Easter is such a natural religious event for Christians to cherish. They revere the crucifixion and Jesus’ incredibly joyous resurrection and ascension. But have you ever thought of Easter as a time of gift-giving? The Christmas season has become widely practiced as a time of giving gifts just as the wise men brought gifts in recognition of Jesus’ birth (see Matthew, chap. 2). But Easter has its own significance when it comes to giving gifts.
I’ve come to see Easter in the light of these words: “Unto every one of us is given grace according to the measure of the gift of Christ. Wherefore he saith, When he ascended up on high, he led captivity captive, and gave gifts unto men” (Ephesians 4:7, 8). It echoes a statement in the Old Testament: “Thou hast ascended on high, thou hast led captivity captive: thou hast received gifts for men” (Psalms 68:18). Interestingly, the Psalmist uses the phrase, “received gifts” instead of the New Testament’s words, “gave gifts.” I like to think of these terms as receiving gifts from God and giving through an expression of God. Jesus received from God, and he gave to us.

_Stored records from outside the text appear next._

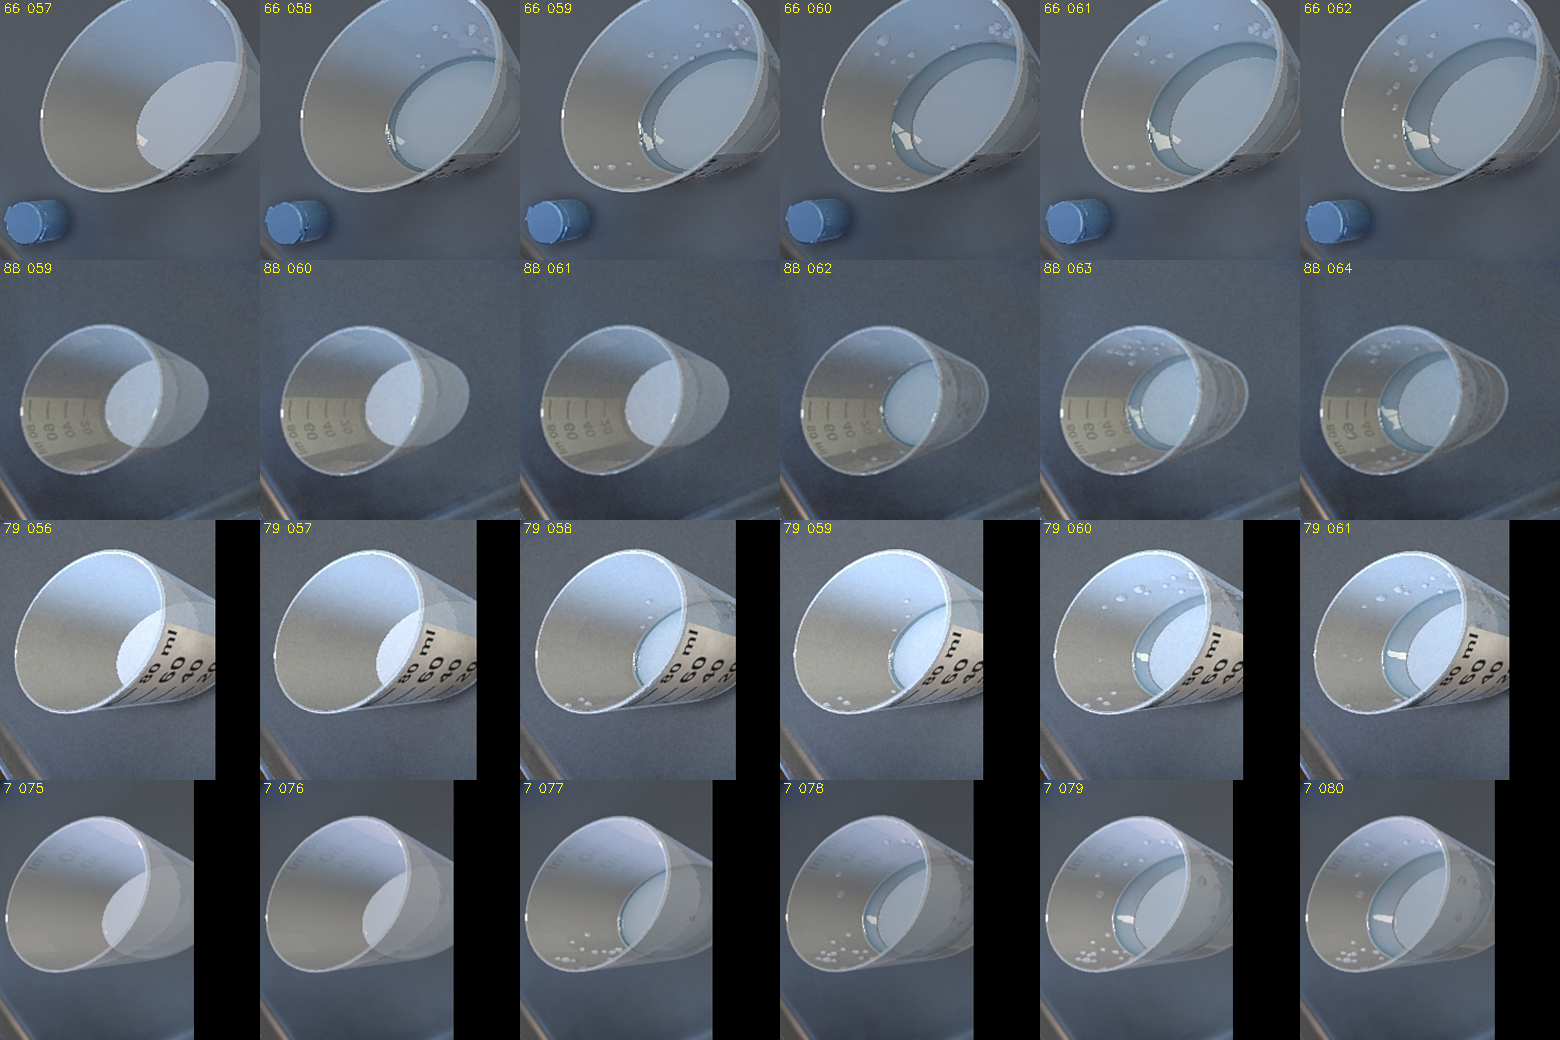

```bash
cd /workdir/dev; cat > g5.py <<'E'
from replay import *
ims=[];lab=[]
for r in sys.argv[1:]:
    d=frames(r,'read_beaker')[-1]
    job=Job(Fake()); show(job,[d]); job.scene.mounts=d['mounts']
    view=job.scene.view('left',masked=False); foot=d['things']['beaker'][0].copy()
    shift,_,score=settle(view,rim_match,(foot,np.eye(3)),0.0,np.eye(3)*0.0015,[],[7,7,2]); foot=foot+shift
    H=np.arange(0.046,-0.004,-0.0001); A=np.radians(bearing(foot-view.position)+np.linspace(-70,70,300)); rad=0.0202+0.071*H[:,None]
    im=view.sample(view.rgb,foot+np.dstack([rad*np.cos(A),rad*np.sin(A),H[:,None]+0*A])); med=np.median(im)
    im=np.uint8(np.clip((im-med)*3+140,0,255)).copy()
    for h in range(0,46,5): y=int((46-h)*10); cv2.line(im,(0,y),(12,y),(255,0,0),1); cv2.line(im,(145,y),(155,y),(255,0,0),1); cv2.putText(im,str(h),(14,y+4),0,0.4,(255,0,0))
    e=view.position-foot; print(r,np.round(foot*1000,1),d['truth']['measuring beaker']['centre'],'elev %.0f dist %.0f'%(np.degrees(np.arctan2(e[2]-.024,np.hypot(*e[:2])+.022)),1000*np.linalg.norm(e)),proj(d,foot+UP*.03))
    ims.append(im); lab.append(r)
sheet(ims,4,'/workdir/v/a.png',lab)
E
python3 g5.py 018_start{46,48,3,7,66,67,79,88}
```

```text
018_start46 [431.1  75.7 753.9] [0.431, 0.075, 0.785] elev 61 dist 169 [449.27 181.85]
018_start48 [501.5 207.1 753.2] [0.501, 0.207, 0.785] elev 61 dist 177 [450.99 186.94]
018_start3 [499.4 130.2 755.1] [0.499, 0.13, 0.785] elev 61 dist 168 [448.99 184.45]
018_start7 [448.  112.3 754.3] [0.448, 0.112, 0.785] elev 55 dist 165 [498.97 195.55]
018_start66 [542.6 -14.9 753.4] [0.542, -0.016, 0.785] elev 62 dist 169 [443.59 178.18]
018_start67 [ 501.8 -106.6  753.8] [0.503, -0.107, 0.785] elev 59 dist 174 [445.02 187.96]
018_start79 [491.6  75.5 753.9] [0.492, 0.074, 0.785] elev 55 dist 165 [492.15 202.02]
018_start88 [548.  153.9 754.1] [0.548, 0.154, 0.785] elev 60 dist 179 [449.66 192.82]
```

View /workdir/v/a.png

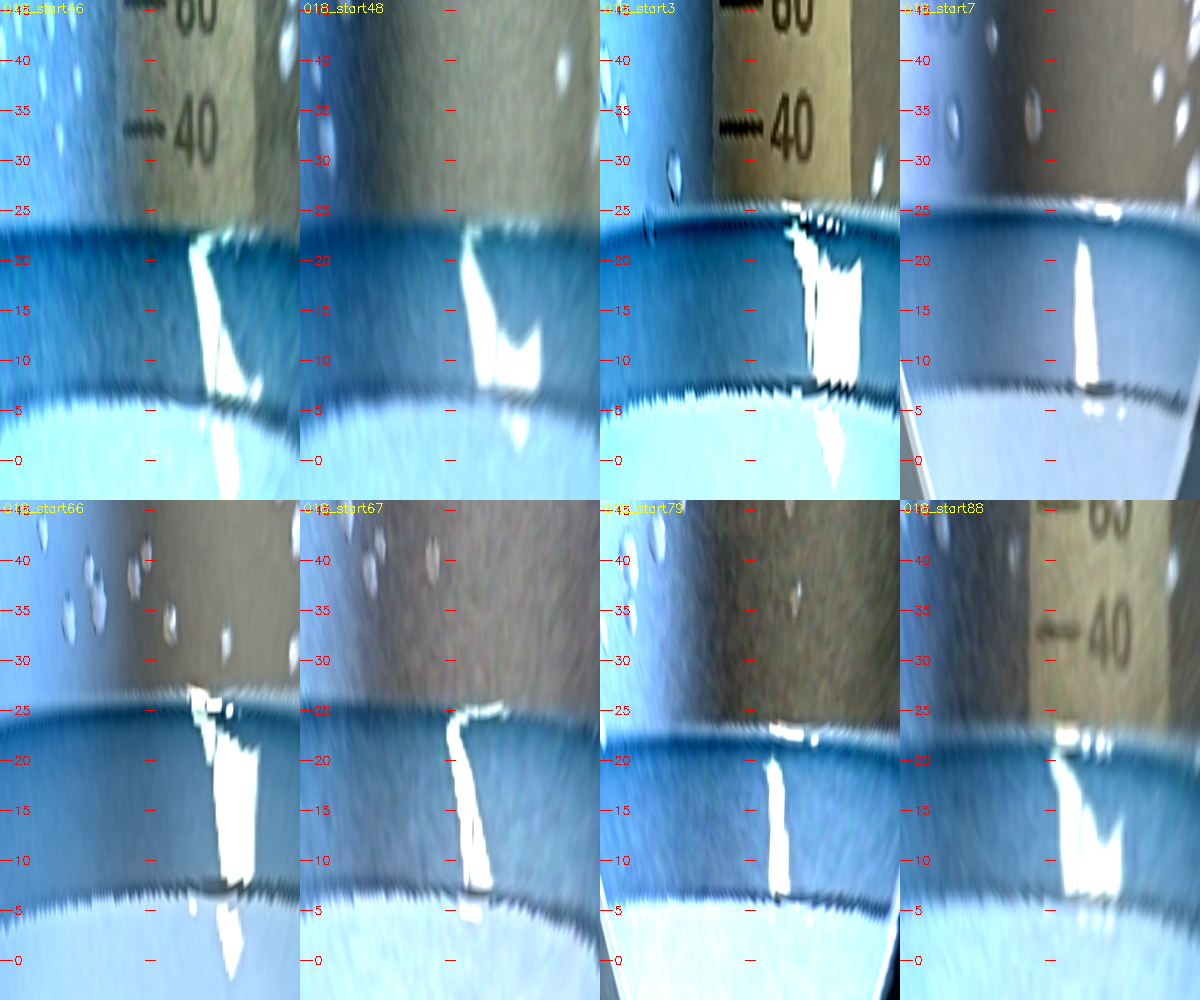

Here are three gifts to us that came from Jesus’ expression of God – gifts that can revolutionize daily life. The gift of forgiveness as Jesus forgave his enemies at the crucifixion. The gift of immortality demonstrated by his overcoming death at the resurrection. And the gift of complete victory over material limitations shown in Jesus’ ascension. These particular gifts impel a specific spiritual awakening that is still in the beginning stages of dawning. This dawning is the result of Jesus’ life, crucifixion, resurrection, and ascension – and the result of how he understood God.
Christian Science draws from the Bible words that define the very essence of God’s nature. Three of them are Love, Life, and Spirit. Christ Jesus reflected, that is, he expressed, God more than any individual ever has. Ponder for a moment the immense good in store for our world as it more fully discovers that Jesus’ expression of divine Love proved hate can be conquered; and consider his manifestation of Life and how it overcame death; and imagine the significance of his representation of Spirit in rising above the limits of matter. These are gifts that hint at an empowerment of humanity – an empowerment with the profound implications of destroying hate, death, and all material limitations. Our present demonstration of these three gifts may be modest, but it points us in life-changing directions.
Jesus understood and expressed God as not only a loving God, but as ever-present Love itself. Universal Love. Omnipotent Love. He showed us that the dawning recognition of this Love is a Christ-impelled dawning. It is God’s message of unity and our oneness with Him. As we catch an inspired glimpse of the love Jesus lived, we, too, can feel empowered with this Christ-love. It enables us to feel a Christly forgiveness that reaches into and blesses the hearts of others who may have done us wrong.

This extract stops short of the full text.